Sounds like it was an enjoyable event, Natalie. It's alwasy great to be able to show one's work - I just wish I could have been there.

Natalie d'Arbeloff said...

It would have been wonderful to see you there, Marja-Leena. Maybe another time?

Dick said...

Good to know it all went well, Natalie. And that's a fine declaration at the beginning of your account of the event. Indeed, we do have to continue to be and to do in the face of the world's worst manifestations.

Natalie d'Arbeloff said...

Dick, a so-called parochial view might be the only defense against being overwhelmed although the awareness that we are all interconnected can never be entirely blacked out.

Jonathan said...

Natalie, what you create is what is right in the world! I'm glad to be connected to you, your show, and your work through your blog posts. Don't apologize! I wish we could have been there.

Natalie d'Arbeloff said...

Jonathan, that's a very heartening thought, thank you!

Tom said...

Yet how we feel and think about what we may choose to call trivia, affects our approach to the bigger events in life. In the grand order of things, who is to say what is the more important, the close, immanent experiences or the more transcendent ones?
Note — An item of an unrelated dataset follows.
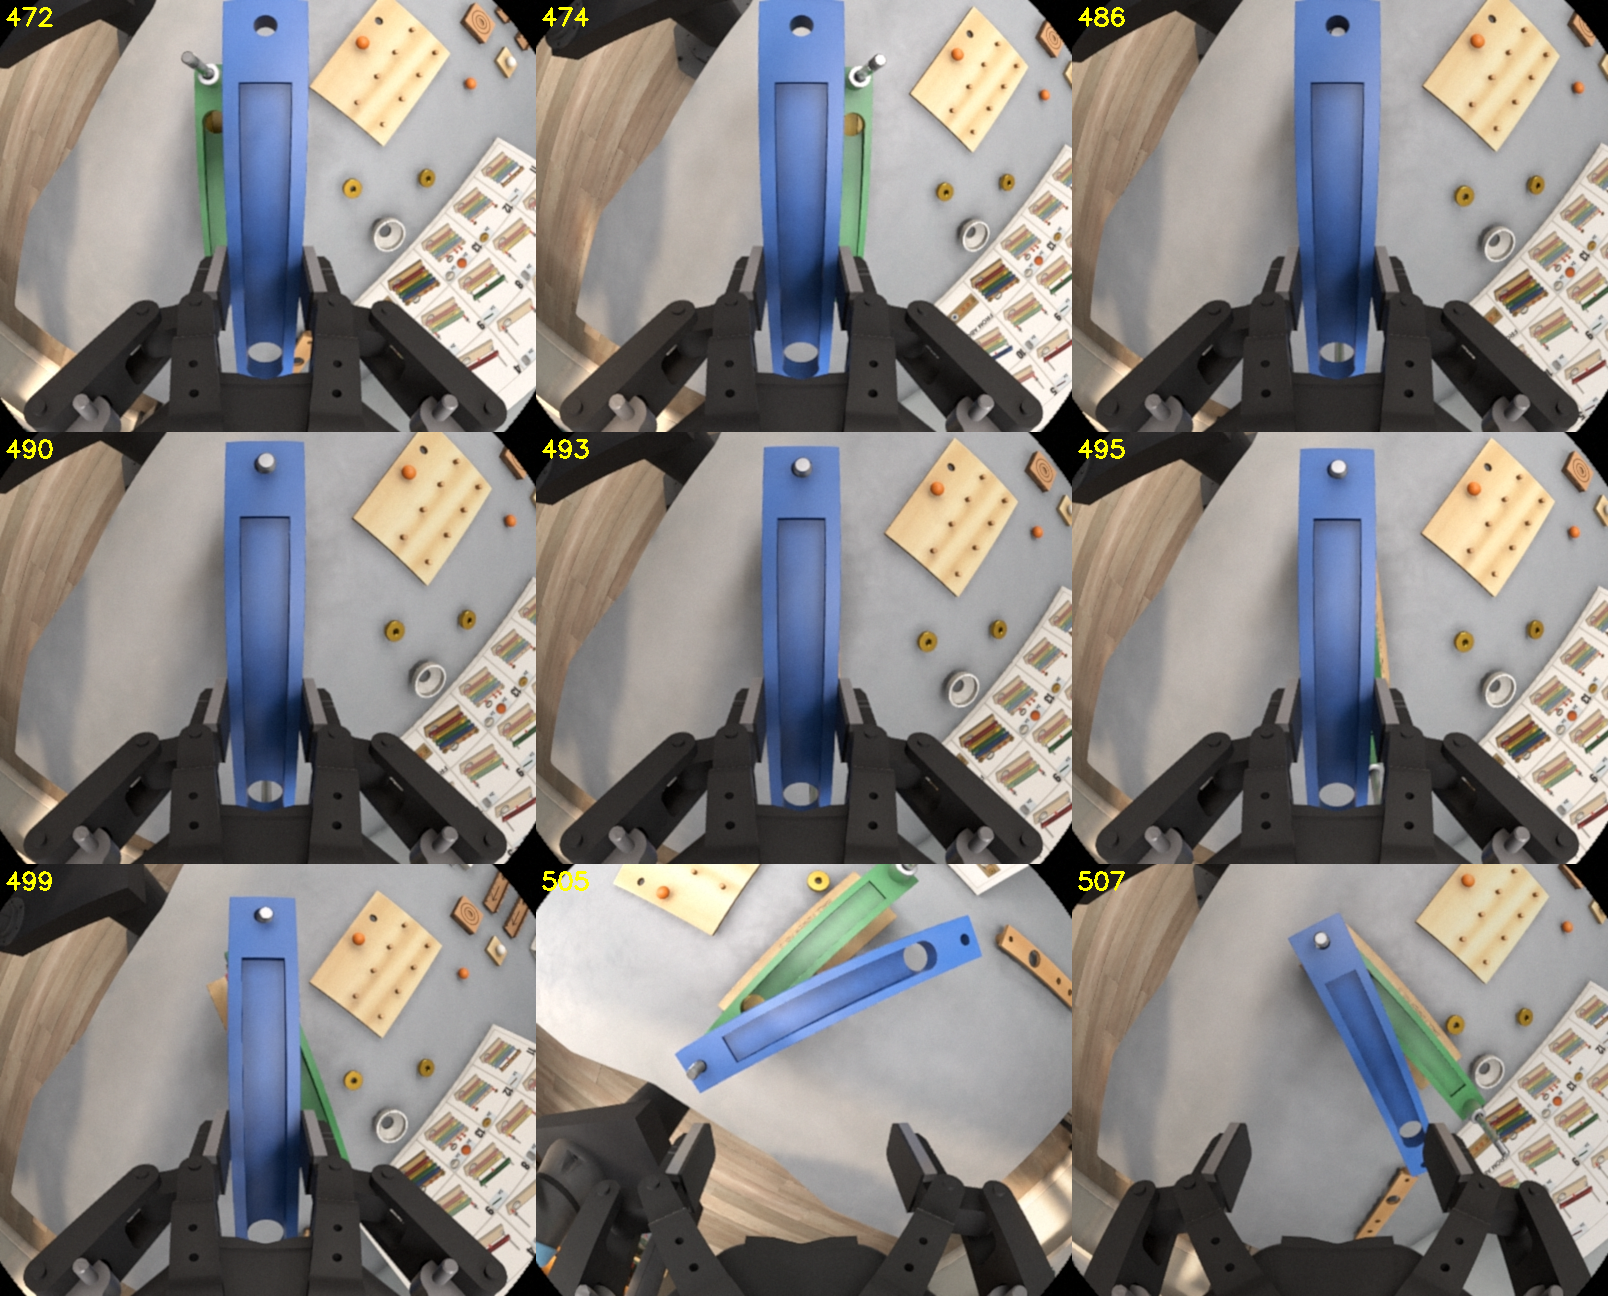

They're all important and interconnected.

Natalie d'Arbeloff said...

Tom,I completely agree and thank you for reminding me. It's just that every so often, the weight of all the tragedies taking place every minute everywhere seems to threaten the lightness and joy of being.

Clive Hicks-Jenkins said...

The two people in the right hand corner of the photograph are Rosemary and Charlie Burton, both of them artists who show with the Martin Tinney Gallery in Cardiff. You ask and I answer!

Natalie d'Arbeloff said...

Thanks for the identification, Clive. I wish I'd had a chance to talk with them but somehow time just flew by and then it was all over. I also wish you'd been there so that at last we would have met in the real world!